"The other story [besides that of white working class support for Donald Trump] was about white women, who voted 43 percent for Clinton to 53 percent for Trump. We were excoriated for voting for Trump, on the grounds that all women, but only women, should be feminists. That there are a lot of women in the United States who are not feminists does not surprise me. To be a feminist, you have to believe in your equality and rights, which can make your life unpleasant and dangerous if you live in a family, a community, a church, a state that does not agree with you about this.The highlighted statement is both profound and obvious (that is, obvious now that Solnit has articulated it). When women supported Hillary Clinton over Bernie Sanders in the 2016 primary, women were (infamously) relentlessly mocked, harassed, and abused for supporting her - with much of the subtextual narrative being that Bernie was the better candidate with superior humanity, ethics, and policy positions compared to her, and accordingly, Hillary was only winning because she was establishment, had rigged it, and because frumpy, daft wine moms were supporting her "only" because they wanted a female president.

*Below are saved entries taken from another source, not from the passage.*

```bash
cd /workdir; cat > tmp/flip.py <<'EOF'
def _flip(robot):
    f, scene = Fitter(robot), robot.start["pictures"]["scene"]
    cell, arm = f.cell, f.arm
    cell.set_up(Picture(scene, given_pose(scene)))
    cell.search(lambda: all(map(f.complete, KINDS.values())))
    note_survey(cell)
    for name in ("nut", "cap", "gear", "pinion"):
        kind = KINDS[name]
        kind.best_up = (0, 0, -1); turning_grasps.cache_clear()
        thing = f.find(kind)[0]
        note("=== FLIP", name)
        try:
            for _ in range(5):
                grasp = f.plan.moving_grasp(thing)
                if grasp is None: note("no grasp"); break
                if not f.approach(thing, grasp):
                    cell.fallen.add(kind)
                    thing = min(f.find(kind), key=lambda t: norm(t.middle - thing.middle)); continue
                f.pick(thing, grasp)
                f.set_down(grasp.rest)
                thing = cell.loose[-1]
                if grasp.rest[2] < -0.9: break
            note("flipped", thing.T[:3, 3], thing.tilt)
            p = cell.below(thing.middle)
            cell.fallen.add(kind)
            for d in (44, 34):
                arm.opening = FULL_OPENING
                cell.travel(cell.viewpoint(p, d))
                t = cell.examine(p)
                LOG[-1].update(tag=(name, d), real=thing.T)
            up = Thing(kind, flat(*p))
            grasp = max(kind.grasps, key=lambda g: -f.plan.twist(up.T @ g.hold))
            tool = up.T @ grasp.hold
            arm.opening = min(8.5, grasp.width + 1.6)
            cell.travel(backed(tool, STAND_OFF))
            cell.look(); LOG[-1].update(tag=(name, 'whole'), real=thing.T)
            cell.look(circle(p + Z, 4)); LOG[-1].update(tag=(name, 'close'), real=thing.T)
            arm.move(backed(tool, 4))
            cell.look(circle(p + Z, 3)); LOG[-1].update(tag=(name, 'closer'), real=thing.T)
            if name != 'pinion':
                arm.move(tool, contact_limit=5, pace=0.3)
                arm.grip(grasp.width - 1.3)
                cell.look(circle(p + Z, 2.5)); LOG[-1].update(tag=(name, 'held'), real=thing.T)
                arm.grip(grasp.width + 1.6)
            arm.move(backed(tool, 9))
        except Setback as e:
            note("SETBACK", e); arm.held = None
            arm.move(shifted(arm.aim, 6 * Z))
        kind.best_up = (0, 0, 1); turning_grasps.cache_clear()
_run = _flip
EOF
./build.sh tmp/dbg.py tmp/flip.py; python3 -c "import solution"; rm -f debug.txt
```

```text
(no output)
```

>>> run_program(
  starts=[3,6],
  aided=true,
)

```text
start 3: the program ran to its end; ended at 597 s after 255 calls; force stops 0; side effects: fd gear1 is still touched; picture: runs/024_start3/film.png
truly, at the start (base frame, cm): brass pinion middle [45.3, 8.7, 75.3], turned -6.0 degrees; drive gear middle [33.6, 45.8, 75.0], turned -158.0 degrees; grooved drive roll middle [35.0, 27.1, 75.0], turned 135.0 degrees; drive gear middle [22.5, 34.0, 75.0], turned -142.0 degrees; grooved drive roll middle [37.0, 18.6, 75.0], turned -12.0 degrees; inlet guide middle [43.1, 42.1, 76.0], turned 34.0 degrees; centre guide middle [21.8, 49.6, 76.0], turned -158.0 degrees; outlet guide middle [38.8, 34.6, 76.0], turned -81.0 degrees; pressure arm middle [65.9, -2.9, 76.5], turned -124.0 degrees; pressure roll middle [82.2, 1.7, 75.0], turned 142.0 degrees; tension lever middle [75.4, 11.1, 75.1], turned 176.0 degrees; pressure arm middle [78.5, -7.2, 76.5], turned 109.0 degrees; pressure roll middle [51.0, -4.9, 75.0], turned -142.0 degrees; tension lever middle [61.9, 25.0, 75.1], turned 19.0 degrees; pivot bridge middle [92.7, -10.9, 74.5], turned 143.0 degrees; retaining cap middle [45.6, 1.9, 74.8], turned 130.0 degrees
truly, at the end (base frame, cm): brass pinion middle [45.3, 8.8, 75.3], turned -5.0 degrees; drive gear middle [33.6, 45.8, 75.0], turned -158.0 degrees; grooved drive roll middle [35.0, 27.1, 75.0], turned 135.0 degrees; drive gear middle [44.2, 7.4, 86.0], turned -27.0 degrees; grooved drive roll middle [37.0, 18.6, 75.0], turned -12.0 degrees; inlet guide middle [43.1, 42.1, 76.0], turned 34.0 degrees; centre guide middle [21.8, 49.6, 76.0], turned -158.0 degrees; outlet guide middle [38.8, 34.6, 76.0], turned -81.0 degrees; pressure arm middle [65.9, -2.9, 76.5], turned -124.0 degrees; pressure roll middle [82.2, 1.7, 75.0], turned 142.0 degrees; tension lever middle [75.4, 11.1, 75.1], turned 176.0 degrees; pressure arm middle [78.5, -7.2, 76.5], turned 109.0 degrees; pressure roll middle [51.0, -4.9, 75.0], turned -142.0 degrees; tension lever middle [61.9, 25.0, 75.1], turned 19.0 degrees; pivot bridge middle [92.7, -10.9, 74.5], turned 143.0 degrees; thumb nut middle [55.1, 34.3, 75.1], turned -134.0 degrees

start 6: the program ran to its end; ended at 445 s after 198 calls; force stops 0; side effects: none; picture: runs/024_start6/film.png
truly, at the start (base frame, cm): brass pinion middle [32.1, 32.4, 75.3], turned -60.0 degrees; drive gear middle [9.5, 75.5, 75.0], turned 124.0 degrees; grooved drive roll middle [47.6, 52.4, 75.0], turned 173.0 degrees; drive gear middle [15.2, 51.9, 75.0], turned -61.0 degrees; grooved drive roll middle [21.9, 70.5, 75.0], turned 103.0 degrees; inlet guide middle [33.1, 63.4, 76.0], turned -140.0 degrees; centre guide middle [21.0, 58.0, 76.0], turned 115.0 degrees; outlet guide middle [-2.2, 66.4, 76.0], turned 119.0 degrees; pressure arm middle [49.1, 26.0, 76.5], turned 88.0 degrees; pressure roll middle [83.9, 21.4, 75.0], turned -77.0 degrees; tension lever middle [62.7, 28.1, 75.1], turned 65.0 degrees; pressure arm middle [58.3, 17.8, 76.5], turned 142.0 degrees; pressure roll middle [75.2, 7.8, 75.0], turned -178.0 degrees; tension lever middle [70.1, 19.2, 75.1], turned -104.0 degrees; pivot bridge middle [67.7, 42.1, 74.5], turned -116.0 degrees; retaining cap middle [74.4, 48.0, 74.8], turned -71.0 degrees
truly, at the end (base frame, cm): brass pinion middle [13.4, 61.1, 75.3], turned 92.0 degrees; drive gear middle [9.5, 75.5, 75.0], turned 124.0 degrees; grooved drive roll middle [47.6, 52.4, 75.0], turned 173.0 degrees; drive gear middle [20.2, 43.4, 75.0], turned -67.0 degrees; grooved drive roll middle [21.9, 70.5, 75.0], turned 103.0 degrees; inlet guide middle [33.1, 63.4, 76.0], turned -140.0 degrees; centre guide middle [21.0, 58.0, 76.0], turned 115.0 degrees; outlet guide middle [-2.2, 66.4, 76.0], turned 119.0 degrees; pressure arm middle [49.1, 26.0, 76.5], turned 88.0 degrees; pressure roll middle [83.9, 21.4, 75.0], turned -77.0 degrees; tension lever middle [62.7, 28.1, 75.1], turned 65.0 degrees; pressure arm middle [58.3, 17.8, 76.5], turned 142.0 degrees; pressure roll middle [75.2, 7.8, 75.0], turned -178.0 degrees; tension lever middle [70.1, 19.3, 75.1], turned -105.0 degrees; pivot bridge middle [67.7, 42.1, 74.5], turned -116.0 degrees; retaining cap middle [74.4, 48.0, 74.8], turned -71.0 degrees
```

... So women were hated for not having gender loyalty. But here's the fun thing about being a woman: we were also hated for having gender loyalty. Women were accused of voting with their reproductive parts of they favored the main female candidate, though most men throughout American history have favored male candidates without being accused of voting with their penises."
Newsflash: Left misogyny is real.
And then, of course, that roughly half of white women who voted voted for Trump has led to a post-2016 moral panic about white women as a class, a panic that obfuscates relevant distinctions of class, religion, sexuality, age, marital status, education level, and other aspects of one's identity including - oh, I don't know - political party that might help us more accurately describe why so many white women are conservative other than the general consensus that all white women are garbage human beings.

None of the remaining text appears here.